Leon Mugesera will return before an immigration board in a week's time if he is still in Canada, commissioner Dianne Tordorf ruled after an hour-long hearing in Montreal on Monday.
Tordorf described Mugesera as a flight risk who couldn't be trusted, given his hospitalization last week just a day before he was scheduled to be deported.
For now, Mugesera will remain at a detention centre near Montreal as lawyers seek to keep him in Canada while a UN committee looks into allegations he could be tortured if he is deported to Rwanda.
Those arguments will be heard this Friday in Quebec Superior Court.
Mugesera appeared fit and healthy as he appeared before the board for the detention review, waving to his wife and some of his children in the audience room.
On his lawyer's advice, Mugesera didn't testify at the hearing or answer Canada Border Services Agency questions about his health. That drew a warning from Tordorf that it wouldn't help him in her ruling.
"The law obliges Mr. Mugesera to answer my questions under risk of penalty," Tordorf said.
"If he doesn't respond, I can infer negative things concerning his case."
His lawyers argued the government's case against Mugesera was largely hearsay and that he should be freed.

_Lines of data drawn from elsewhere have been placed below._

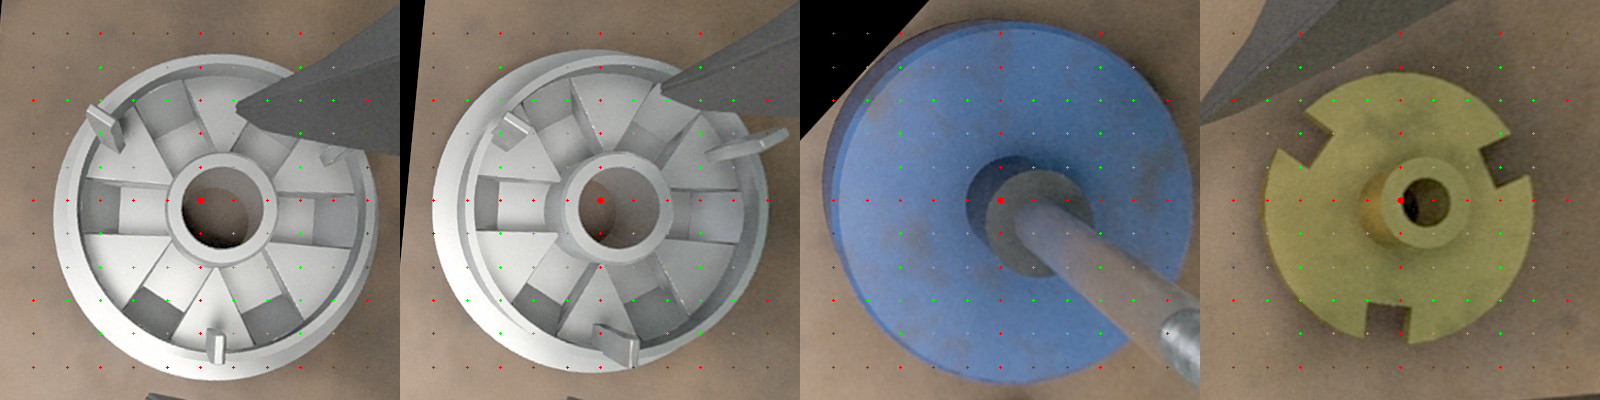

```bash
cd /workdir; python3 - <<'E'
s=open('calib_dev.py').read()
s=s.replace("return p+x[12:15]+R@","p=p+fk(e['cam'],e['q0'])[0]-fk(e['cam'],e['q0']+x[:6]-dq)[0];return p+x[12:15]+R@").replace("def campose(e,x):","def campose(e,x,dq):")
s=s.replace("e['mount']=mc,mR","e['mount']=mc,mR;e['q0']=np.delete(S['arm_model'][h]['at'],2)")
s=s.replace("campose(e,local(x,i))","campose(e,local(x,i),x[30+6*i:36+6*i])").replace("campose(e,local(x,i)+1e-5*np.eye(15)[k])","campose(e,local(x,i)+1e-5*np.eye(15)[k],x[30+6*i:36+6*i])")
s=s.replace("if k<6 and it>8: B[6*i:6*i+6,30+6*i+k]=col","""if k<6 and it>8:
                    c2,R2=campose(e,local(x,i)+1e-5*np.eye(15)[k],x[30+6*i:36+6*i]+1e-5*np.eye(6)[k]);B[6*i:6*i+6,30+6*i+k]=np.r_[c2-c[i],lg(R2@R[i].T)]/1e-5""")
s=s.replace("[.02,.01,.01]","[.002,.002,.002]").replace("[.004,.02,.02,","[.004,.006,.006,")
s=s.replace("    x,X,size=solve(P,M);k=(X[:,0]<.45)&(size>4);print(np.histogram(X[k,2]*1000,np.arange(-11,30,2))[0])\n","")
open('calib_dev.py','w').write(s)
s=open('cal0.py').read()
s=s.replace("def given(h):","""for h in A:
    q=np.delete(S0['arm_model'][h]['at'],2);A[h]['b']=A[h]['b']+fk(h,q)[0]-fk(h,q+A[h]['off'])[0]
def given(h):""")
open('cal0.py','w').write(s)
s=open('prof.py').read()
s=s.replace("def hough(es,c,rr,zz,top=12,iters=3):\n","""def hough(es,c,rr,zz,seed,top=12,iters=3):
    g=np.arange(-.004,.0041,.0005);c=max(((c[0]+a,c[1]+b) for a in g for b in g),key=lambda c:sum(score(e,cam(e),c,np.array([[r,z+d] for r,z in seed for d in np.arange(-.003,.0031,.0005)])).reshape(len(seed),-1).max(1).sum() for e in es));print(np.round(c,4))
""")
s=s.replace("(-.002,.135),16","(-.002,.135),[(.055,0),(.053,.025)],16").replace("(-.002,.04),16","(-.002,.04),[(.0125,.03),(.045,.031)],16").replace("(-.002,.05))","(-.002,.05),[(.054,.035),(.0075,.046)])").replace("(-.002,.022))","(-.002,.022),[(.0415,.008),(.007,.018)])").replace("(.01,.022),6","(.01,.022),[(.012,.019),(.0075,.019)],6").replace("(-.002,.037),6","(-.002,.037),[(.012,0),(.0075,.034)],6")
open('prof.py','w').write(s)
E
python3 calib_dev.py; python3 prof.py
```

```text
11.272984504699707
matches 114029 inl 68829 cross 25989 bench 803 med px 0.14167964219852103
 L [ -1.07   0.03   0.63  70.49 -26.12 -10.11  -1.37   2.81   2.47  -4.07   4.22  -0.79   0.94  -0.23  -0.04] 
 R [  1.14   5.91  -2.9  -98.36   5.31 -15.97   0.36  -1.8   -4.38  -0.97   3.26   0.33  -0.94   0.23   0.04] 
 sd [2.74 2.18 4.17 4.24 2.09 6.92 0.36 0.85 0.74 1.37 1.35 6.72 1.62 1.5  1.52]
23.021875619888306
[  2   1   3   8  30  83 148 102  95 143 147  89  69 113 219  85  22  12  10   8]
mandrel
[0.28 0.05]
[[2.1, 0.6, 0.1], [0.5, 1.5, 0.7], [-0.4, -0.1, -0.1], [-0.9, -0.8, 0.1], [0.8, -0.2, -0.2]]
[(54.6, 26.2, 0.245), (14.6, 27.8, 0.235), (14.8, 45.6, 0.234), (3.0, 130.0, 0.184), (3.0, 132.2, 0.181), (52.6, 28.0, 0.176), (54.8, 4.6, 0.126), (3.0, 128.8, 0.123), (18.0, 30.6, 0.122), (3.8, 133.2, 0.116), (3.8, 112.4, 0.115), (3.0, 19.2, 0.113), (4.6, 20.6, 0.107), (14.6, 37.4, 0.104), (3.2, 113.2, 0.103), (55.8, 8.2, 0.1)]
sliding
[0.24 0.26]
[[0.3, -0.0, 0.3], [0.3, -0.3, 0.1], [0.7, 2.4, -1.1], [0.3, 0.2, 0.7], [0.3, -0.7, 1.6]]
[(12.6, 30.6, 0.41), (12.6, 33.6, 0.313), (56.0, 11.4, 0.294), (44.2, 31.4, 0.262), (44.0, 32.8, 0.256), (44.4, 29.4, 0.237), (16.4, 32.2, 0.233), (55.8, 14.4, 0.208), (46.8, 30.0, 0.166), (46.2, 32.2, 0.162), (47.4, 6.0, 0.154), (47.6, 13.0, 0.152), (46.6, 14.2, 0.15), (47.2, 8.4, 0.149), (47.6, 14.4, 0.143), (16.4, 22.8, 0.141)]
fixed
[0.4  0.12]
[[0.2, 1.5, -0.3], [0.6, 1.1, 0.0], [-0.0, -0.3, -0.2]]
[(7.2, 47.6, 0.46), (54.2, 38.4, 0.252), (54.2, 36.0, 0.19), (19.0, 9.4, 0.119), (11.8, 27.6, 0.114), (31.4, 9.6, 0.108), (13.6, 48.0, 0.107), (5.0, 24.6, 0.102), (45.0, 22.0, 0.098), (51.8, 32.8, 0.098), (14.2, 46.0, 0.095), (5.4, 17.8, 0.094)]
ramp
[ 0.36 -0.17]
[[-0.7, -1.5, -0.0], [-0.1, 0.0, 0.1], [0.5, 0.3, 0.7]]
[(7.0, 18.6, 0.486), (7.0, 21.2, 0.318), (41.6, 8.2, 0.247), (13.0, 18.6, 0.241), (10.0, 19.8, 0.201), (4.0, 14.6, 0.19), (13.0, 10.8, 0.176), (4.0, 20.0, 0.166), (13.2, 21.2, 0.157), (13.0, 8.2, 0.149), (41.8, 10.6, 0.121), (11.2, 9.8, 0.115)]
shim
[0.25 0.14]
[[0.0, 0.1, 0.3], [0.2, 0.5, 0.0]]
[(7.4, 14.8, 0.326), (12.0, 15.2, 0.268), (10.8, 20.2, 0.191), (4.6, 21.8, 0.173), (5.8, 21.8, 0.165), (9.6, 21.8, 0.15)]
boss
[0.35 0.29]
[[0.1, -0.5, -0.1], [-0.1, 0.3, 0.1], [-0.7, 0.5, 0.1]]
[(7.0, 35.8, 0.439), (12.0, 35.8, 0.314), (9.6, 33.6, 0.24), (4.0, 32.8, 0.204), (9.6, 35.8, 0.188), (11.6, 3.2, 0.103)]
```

Lawyer Mai Nguyen said Mugesera has never skipped a meeting with border officials. As for his hospitalization, all she would say was that people are hospitalized all the time for different reasons.
"There isn't any evidence that my client deliberately acted to stop his deportation," Nguyen said.
A representative of the Canada Border Services Agency, relying on media reports, said Mugesera had overdosed on pills at his Quebec City home.
Mugesera, who has lived in Canada for nearly 20 years, spent three days in a hospital before his release on Saturday and his subsequent detention.
The alleged overdose shows just how far he's willing to go to remain in Canada, the agency said.
"For the moment I submit that Mr. Mugesera is facing an imminent deportation order," Roberto Godoy, a representative of the CBSA, told the hearing.
"Mr. Mugesera presents a serious flight risk and that's based on his reaction to a Federal Court ruling (last week) that there would be no stay."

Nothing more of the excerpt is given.